看到記者點頭表示同意,他繼續平和地道,「我只是覺得用詞方面可以用得好一點,但 idea-wise 上我唔 back track。」創作者以自身經歷出發,剖開內在的情感,有時引起共鳴,有時也會招來閒言,他說是無可奈何的,「這就是藝術的美麗之處,如果沒有 discussion,或者沒有人喜歡、不喜歡,那就 not art。」

Gareth 自小鍾情 Hip Hop 音樂,早期創作多以英文歌為主,第一首廣東歌〈勁浪漫 超溫馨〉大受歡迎後,他曾表示相信日後大部分歌會以英文為主。四年過去,發布的歌曲清單卻大部分是中文歌,連同最新的〈泥菩薩〉,已有 7 首是與黃偉文合作,對方甚至透露有機會「包碟」。Gareth 形容是「做 group project」,創作仍是以自己角度出發,交出來,和伙伴交流、討論,一齊打磨出最好的效果,「就是 think alike 的人一起合作」。

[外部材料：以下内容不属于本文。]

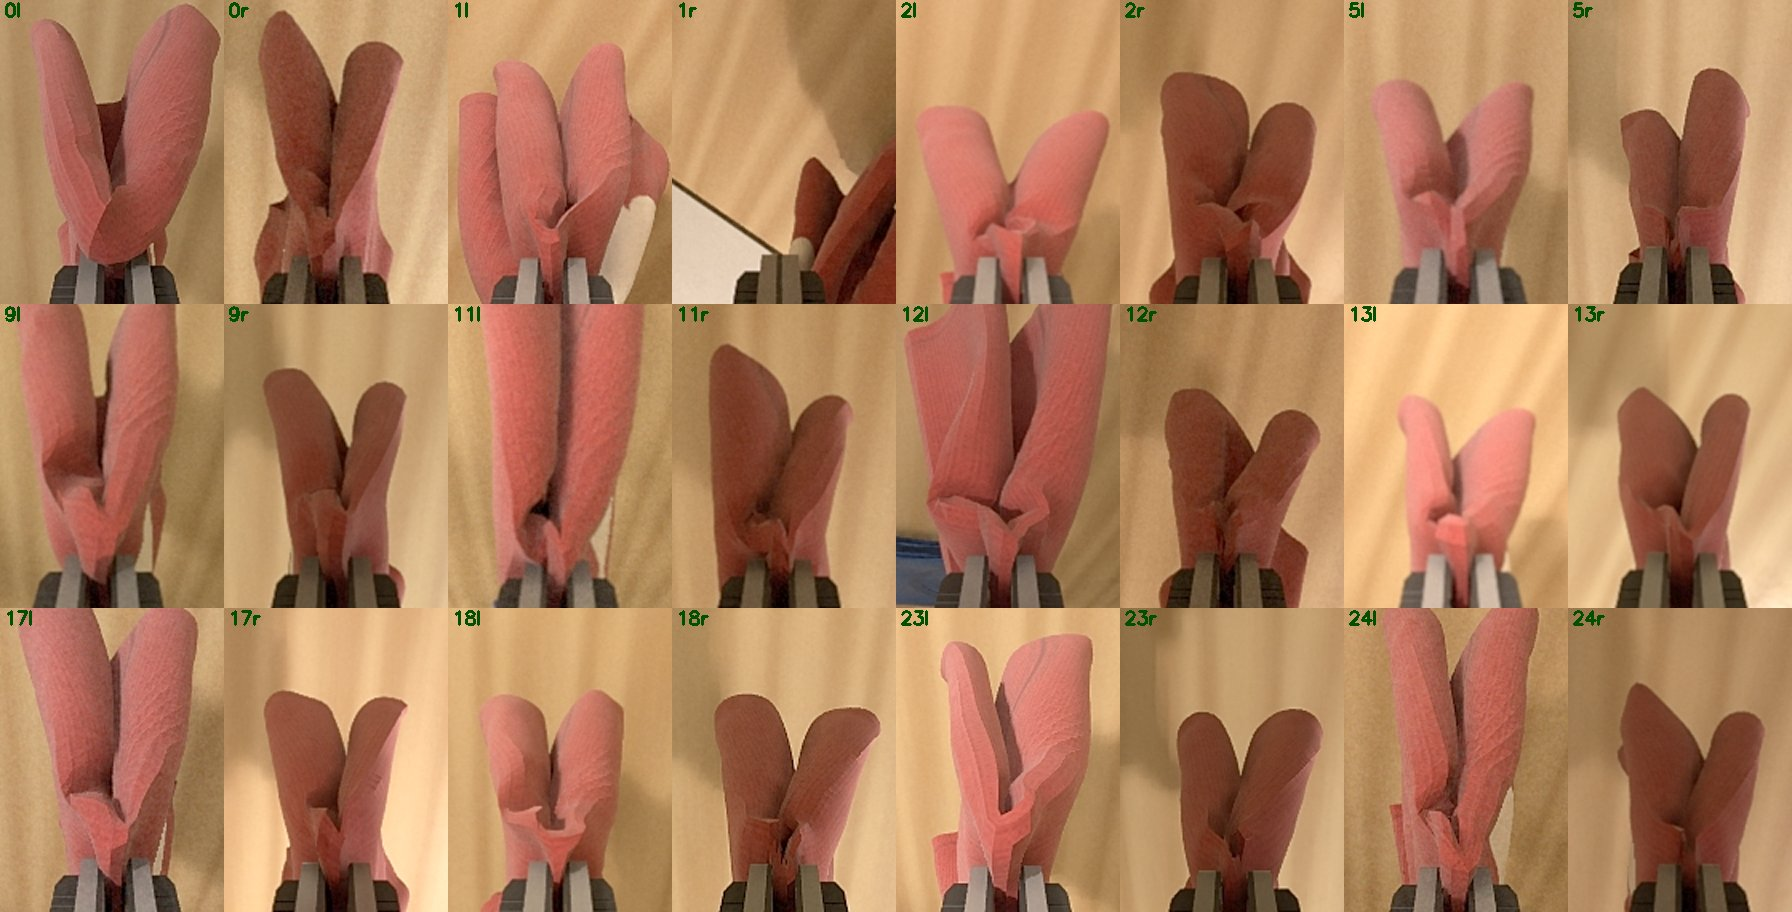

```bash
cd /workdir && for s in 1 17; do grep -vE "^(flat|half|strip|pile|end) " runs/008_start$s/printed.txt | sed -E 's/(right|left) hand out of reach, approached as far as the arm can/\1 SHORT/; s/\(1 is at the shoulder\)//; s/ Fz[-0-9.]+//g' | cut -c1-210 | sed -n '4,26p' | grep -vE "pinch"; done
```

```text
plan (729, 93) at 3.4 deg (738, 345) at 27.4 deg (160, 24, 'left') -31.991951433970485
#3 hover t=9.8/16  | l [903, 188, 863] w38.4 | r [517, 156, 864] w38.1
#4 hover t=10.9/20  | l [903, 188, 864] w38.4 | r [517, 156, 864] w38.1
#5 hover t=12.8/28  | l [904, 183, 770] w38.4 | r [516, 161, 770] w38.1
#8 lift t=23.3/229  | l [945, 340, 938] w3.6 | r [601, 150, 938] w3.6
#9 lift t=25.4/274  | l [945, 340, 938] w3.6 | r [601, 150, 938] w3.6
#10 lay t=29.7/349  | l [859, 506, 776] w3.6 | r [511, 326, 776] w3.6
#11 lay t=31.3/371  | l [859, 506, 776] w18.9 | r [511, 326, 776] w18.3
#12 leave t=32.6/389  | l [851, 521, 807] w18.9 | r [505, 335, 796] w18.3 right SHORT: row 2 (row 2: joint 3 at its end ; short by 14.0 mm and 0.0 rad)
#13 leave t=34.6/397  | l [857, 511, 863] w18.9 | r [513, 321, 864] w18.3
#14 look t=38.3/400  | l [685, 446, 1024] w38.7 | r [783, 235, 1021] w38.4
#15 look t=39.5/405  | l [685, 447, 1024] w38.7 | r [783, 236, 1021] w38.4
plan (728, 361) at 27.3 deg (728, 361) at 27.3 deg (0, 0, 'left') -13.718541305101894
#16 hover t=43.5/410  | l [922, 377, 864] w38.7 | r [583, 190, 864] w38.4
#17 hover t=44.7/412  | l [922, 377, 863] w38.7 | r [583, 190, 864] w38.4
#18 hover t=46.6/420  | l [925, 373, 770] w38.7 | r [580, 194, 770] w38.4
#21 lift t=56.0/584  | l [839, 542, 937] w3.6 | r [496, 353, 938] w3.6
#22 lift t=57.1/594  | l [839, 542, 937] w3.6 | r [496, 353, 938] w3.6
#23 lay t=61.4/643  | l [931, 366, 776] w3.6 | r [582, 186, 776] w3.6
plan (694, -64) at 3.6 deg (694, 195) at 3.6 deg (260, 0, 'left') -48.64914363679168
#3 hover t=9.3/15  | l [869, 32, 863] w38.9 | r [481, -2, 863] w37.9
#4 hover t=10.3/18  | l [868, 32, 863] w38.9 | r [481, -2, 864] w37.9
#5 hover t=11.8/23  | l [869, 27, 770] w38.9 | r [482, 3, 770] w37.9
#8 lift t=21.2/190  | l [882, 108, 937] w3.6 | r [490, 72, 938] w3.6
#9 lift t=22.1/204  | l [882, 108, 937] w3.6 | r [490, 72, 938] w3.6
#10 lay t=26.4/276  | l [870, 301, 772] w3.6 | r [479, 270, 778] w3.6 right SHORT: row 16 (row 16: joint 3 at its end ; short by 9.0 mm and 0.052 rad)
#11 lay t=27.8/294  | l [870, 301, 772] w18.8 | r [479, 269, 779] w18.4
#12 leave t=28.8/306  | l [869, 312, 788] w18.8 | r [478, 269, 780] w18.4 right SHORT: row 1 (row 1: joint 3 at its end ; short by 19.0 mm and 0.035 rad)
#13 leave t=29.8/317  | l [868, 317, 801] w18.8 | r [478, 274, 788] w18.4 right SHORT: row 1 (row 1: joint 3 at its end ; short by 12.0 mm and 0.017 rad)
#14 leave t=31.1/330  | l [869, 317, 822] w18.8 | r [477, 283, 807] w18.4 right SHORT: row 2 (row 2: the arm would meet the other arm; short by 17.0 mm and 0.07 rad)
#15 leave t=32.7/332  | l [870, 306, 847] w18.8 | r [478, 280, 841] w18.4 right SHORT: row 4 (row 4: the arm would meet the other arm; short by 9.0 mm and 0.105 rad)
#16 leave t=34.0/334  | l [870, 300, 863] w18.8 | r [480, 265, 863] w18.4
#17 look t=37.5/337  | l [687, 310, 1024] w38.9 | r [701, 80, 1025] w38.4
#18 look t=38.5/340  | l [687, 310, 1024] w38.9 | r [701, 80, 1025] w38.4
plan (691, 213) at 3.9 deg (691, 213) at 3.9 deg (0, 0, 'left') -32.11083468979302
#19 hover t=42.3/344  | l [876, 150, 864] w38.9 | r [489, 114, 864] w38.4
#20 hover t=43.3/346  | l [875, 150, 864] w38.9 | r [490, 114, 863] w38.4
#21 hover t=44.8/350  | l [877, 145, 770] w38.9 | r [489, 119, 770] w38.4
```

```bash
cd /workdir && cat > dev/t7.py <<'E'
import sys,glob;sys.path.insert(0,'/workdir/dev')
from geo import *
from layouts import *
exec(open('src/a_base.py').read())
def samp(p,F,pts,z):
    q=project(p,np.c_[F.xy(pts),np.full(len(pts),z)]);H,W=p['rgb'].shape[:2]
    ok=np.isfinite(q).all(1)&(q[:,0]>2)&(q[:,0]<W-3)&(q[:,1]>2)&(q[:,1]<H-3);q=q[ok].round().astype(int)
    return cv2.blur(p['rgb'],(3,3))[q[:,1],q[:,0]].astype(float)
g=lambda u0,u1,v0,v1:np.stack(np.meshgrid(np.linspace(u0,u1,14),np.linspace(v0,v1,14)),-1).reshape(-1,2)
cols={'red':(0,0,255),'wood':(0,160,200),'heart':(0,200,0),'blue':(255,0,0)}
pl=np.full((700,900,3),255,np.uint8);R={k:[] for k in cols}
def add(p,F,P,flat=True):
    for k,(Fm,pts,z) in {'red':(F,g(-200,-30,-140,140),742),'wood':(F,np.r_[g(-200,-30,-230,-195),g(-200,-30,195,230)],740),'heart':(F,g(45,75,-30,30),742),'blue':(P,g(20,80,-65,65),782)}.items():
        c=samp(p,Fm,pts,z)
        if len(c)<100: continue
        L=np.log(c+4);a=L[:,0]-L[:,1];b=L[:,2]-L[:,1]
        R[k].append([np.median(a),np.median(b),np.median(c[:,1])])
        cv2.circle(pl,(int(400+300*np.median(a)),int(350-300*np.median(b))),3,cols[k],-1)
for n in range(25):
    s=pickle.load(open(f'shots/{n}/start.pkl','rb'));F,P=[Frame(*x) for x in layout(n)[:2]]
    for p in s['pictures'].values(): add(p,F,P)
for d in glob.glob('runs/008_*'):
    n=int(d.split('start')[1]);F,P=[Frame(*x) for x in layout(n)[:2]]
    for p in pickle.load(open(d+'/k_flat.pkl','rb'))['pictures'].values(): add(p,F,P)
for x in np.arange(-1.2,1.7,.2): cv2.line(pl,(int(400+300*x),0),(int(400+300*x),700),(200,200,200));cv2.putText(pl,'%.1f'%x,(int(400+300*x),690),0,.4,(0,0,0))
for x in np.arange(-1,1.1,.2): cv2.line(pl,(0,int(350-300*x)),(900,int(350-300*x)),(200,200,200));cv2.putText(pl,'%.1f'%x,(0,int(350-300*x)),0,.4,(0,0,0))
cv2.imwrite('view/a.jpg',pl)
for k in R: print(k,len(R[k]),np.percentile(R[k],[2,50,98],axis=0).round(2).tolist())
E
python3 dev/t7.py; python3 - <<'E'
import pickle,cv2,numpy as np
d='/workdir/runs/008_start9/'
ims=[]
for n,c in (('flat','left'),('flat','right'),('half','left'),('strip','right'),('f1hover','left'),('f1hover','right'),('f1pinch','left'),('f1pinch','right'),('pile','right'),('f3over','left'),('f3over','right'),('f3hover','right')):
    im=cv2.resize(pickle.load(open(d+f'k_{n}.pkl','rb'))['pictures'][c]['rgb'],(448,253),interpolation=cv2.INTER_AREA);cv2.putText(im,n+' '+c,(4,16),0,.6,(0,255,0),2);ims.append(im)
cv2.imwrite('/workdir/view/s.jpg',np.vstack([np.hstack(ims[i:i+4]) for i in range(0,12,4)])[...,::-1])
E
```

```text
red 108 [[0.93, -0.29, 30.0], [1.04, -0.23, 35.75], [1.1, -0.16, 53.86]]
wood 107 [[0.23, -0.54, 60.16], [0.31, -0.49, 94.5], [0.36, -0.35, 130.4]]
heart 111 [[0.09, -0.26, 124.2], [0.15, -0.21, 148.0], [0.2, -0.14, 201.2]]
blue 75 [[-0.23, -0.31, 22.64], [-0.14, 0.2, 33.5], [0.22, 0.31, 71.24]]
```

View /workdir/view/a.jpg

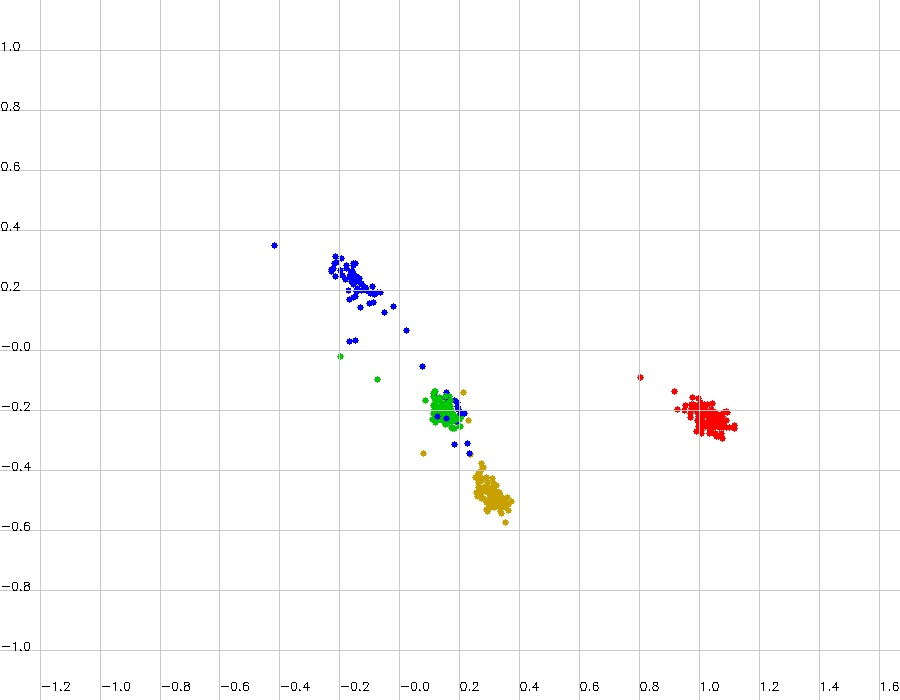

他承認目前少了發布英文歌,展示 Hip-Hop 的一面,但強調自己一直喜愛英文歌,將來仍會發表,「但我在香港,跟朋友說話都用廣東話,整歌整廣東話都很 make sense。」Hip-Hop 的元素亦有融合在作品中,「例如你看新呢首〈泥菩薩〉,其實最後是 Kanye West 的 beat pattern。」

至於要為廣東歌注入新元素的初衷,他強調從沒有改變,「100% 仍是這個想法」,幽怨小調的〈偶像已死〉、中國風的〈泥菩薩〉,比較 pop 的〈國際孤獨等級〉、〈用背脊唱情歌〉等,他都嘗試在編曲上做更多不同變化,過去被批評的唱功咬字也花苦功改善,「上一首這麼流行的情歌之後,大部份人可能 expect equally as 這樣流行的歌,但我就覺得唔得,整首中國風的歌,整下不同的歌。主題也一定會 explore 多一點,寫了這麼多首傷心歌後,我不可以再寫傷心歌,一定會有不同。」